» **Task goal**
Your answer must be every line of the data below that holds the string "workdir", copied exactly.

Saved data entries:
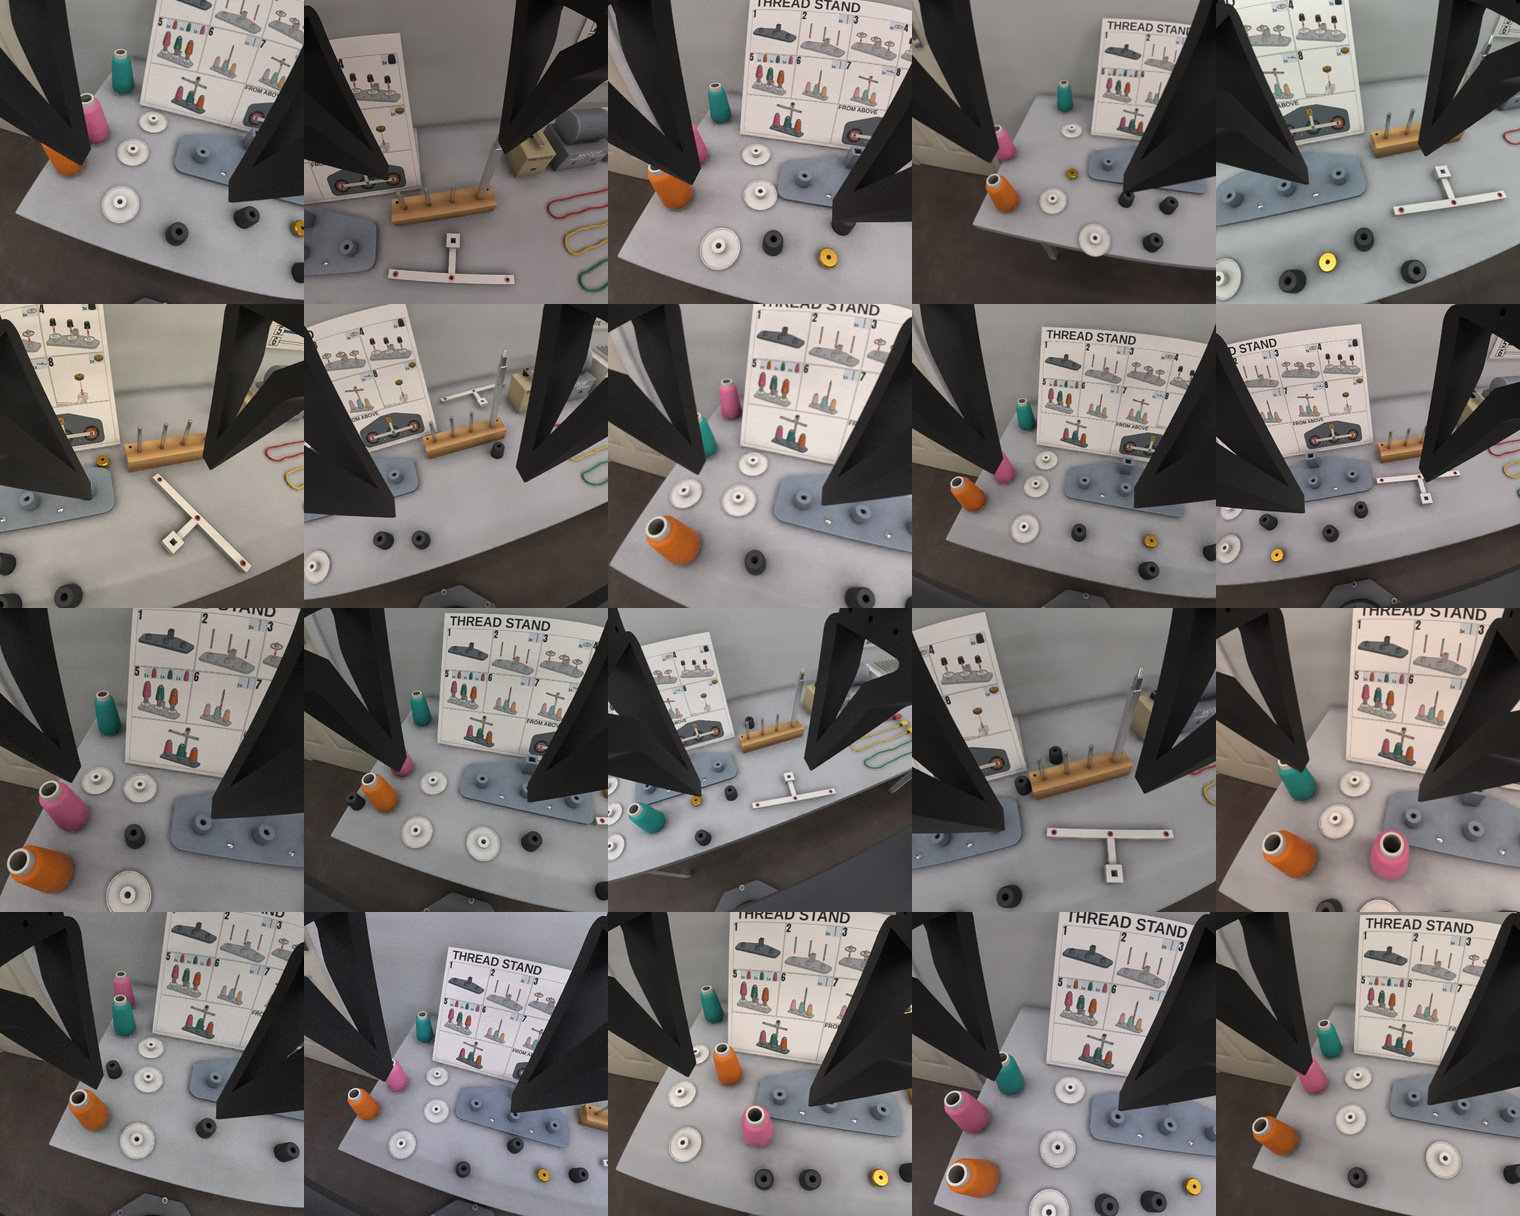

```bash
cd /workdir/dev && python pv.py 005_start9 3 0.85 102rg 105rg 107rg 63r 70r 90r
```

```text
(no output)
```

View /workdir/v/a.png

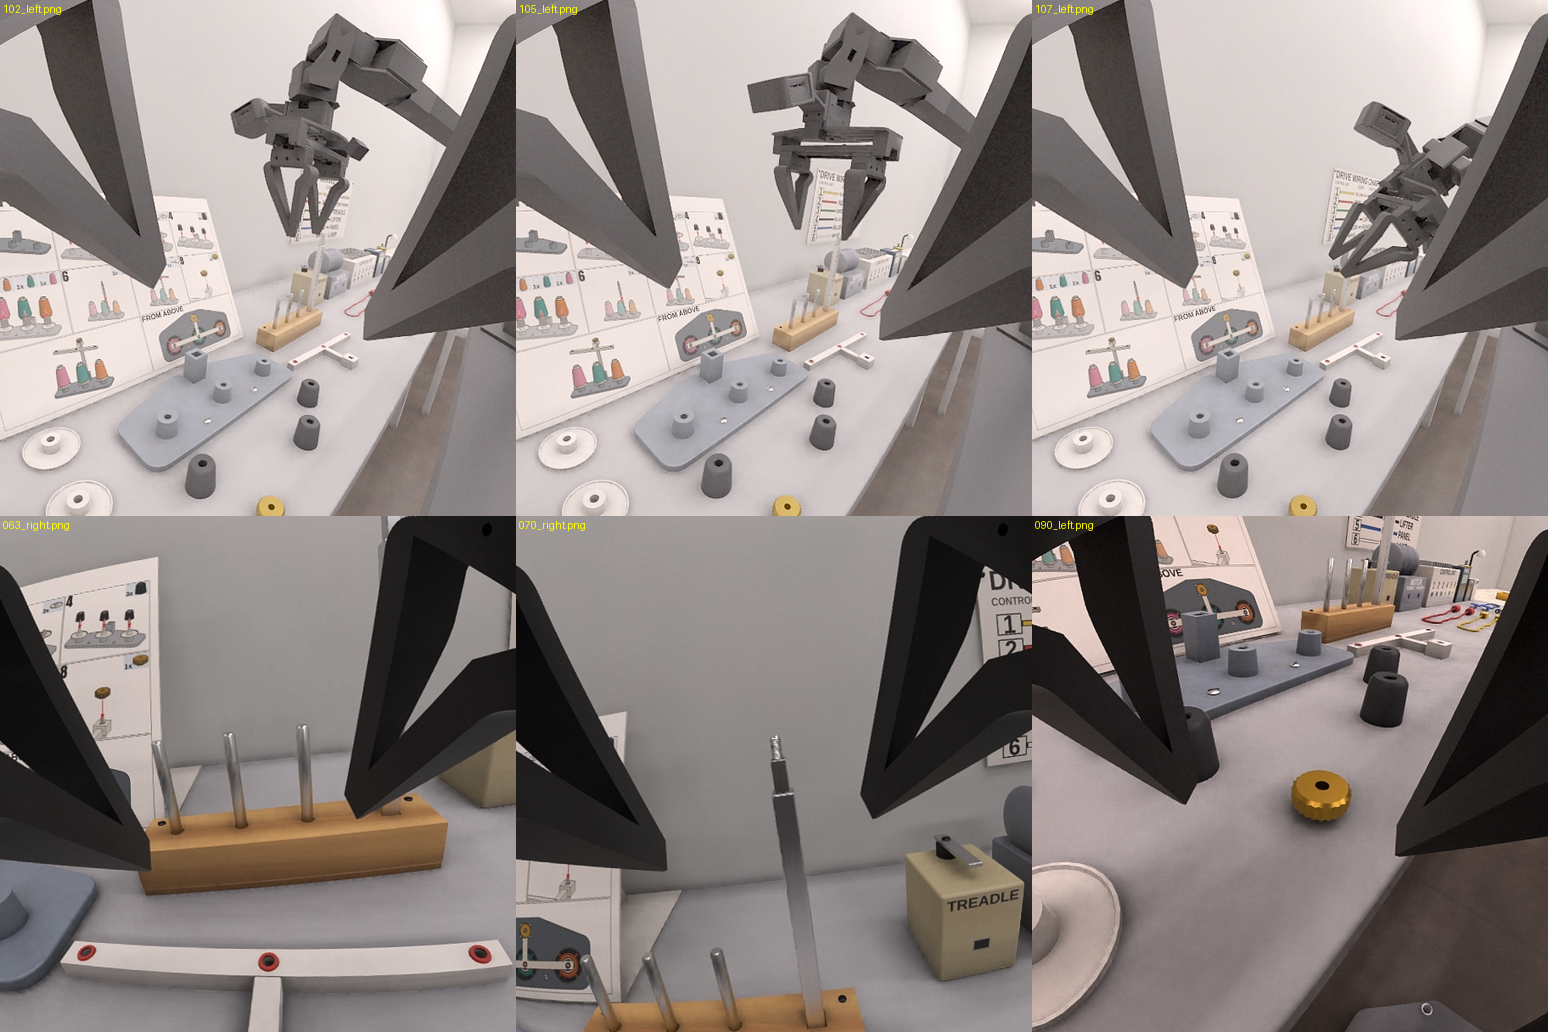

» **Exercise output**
cd /workdir/dev && python pv.py 005_start9 3 0.85 102rg 105rg 107rg 63r 70r 90r
View /workdir/v/a.png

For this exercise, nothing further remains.